Mas se acolher é uma parte essencial, exigir do corpo também é. “O pole não é qualquer coisinha. É muito difícil. São movimentos que não lembram nada do que fazemos no dia a dia, então é normal chegar e não entender o que o corpo está fazendo. Mas treino é isso: não é conseguir de primeira, é estar no processo”, explica Julia. Para além da sensualidade, há suor, esforço, quedas, tentativas.
Não são raros os relatos de alunas que chegam recém-saídas de relacionamentos, tentando se reconstruir. “Elas chegam destruídas, picotadas… achando que a sensualidade vai resolver. Mas percebem que é outra coisa. É sobre enxergar a mulher que são, sobre se reconhecer. É um processo de cura”, completa.

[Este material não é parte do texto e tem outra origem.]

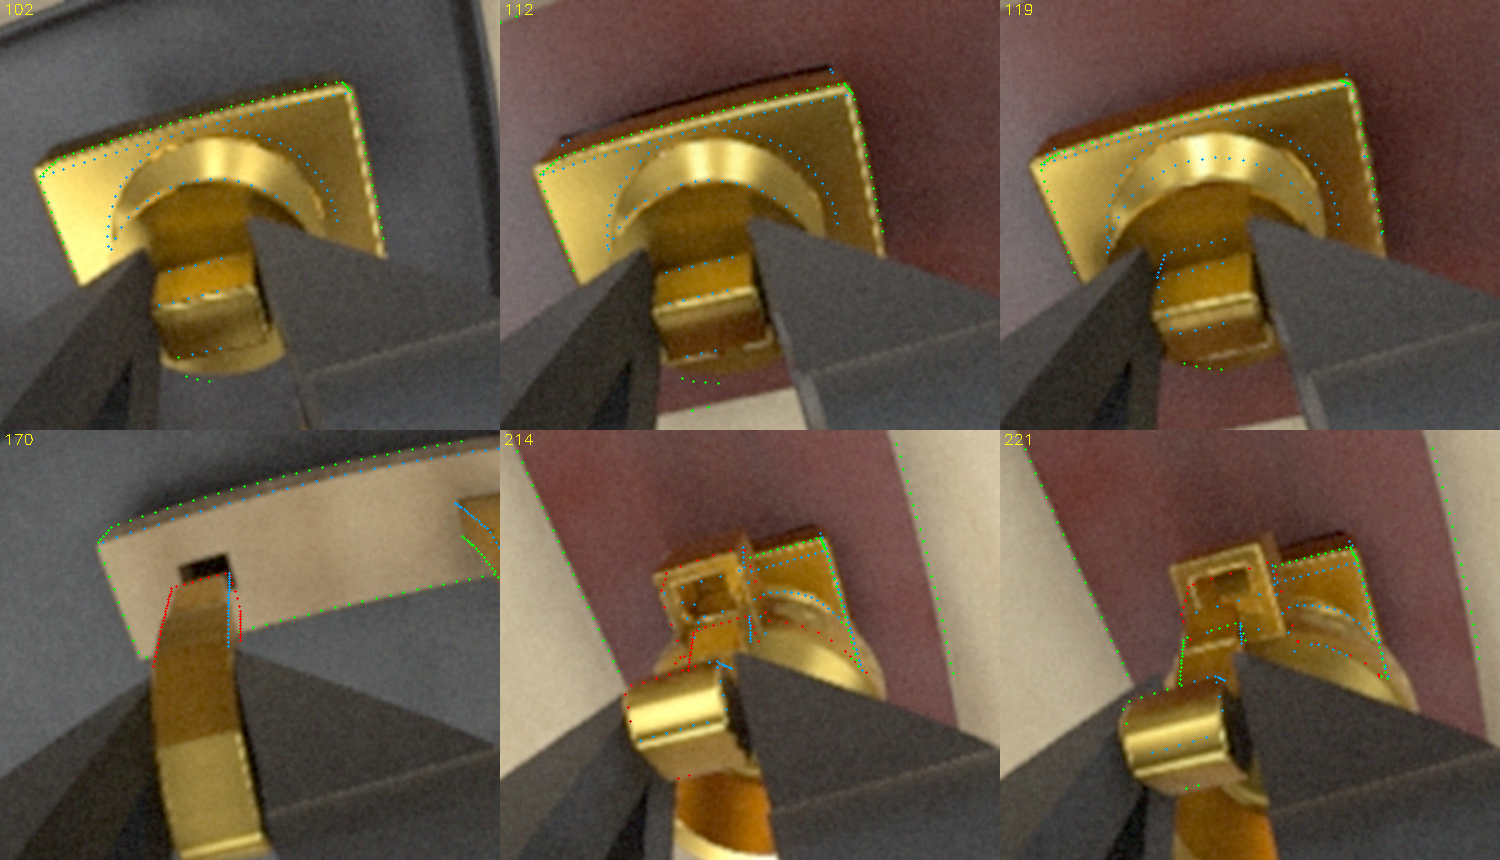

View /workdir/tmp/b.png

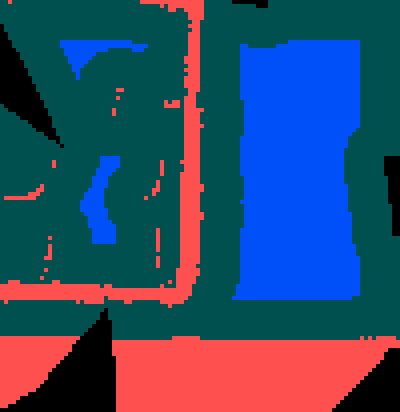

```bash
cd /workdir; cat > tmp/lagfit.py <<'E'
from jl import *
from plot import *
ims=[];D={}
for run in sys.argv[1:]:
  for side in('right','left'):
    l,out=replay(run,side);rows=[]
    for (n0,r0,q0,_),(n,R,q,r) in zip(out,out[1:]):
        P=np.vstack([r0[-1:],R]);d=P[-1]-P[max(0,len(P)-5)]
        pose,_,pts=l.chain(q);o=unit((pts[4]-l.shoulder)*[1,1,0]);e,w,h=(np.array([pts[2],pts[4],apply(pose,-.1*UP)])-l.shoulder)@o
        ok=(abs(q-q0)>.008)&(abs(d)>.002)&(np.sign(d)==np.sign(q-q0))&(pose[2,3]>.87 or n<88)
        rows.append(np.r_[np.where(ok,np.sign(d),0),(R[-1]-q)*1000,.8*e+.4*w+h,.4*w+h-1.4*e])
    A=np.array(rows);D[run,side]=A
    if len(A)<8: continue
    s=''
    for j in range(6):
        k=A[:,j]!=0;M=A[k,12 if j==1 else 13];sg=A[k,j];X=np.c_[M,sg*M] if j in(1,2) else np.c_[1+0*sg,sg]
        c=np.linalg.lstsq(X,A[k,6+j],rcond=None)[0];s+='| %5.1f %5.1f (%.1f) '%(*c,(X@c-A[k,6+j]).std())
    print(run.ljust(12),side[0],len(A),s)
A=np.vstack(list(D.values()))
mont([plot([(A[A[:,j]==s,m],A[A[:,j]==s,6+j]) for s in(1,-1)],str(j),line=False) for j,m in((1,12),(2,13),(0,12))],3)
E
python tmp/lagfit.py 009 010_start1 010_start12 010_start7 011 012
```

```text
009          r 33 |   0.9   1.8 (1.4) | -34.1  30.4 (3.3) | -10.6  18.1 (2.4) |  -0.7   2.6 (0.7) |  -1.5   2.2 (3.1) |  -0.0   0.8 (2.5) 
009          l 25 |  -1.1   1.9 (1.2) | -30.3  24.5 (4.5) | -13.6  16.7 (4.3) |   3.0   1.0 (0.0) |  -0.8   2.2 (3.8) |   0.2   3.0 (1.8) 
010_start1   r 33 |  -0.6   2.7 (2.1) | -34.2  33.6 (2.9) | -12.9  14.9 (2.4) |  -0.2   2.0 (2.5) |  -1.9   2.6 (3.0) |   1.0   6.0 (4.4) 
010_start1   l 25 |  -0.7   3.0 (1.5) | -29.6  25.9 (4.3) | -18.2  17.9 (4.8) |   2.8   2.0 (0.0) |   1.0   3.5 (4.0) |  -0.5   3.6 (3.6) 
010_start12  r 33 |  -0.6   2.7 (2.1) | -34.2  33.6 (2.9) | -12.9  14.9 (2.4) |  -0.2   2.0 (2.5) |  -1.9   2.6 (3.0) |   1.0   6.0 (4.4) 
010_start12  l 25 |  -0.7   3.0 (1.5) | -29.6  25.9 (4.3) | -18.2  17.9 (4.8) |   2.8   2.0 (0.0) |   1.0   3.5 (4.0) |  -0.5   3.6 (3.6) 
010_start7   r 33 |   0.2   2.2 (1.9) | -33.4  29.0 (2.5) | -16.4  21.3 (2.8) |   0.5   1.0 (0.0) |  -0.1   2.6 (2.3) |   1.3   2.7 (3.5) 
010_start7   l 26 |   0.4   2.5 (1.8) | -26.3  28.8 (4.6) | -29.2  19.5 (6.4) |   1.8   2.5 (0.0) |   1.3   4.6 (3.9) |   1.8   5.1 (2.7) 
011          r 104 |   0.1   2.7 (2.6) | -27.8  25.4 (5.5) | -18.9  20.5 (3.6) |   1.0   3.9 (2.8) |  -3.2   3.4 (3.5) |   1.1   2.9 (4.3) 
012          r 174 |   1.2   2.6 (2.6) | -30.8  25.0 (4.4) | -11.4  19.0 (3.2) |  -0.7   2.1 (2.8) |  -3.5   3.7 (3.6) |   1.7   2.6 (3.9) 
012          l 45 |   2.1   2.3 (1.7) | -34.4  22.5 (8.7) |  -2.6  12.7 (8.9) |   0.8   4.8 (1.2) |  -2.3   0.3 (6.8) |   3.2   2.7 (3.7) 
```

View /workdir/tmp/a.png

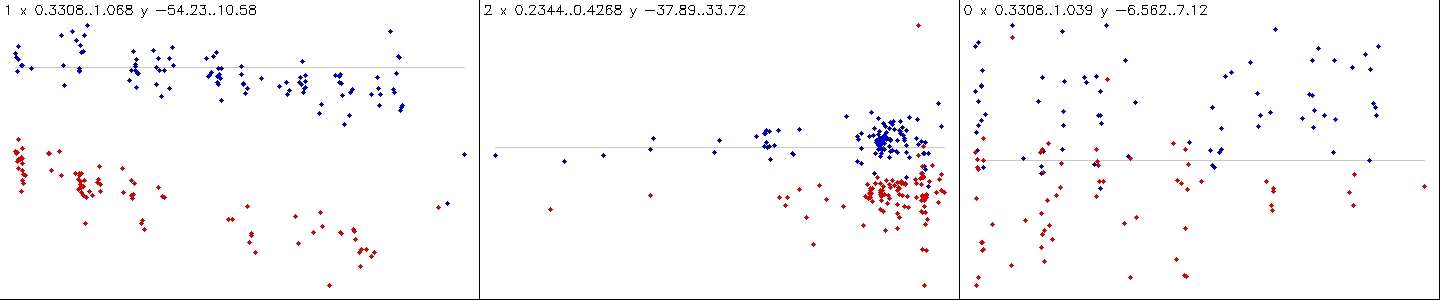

O desejo de transformar o pole em algo maior atravessa também os planos para o futuro. Beatriz sonha em realizar o primeiro festival mato-grossense de pole dance, reunindo praticantes de Cuiabá e do interior de Mato Grosso.
“Seria incrível juntar todo mundo que pratica pole aqui, transformar isso em algo da cidade, um evento cuiabano de pole. Mostrar que não é só esporte ou dança, mas também cultura. Levar para o teatro, desmistificar essa ideia de que é ‘coisa de puta’”, diz.
Julia concorda: “Tem outro estúdio em Cuiabá, o Mátria, mas só tem uma opção? Se a pessoa não gostar dele, não vai fazer? Academia, escola de dança e crossfit, tem quantas em Cuiabá? Cadê as escolas de pole dance? Queremos que mais pessoas façam".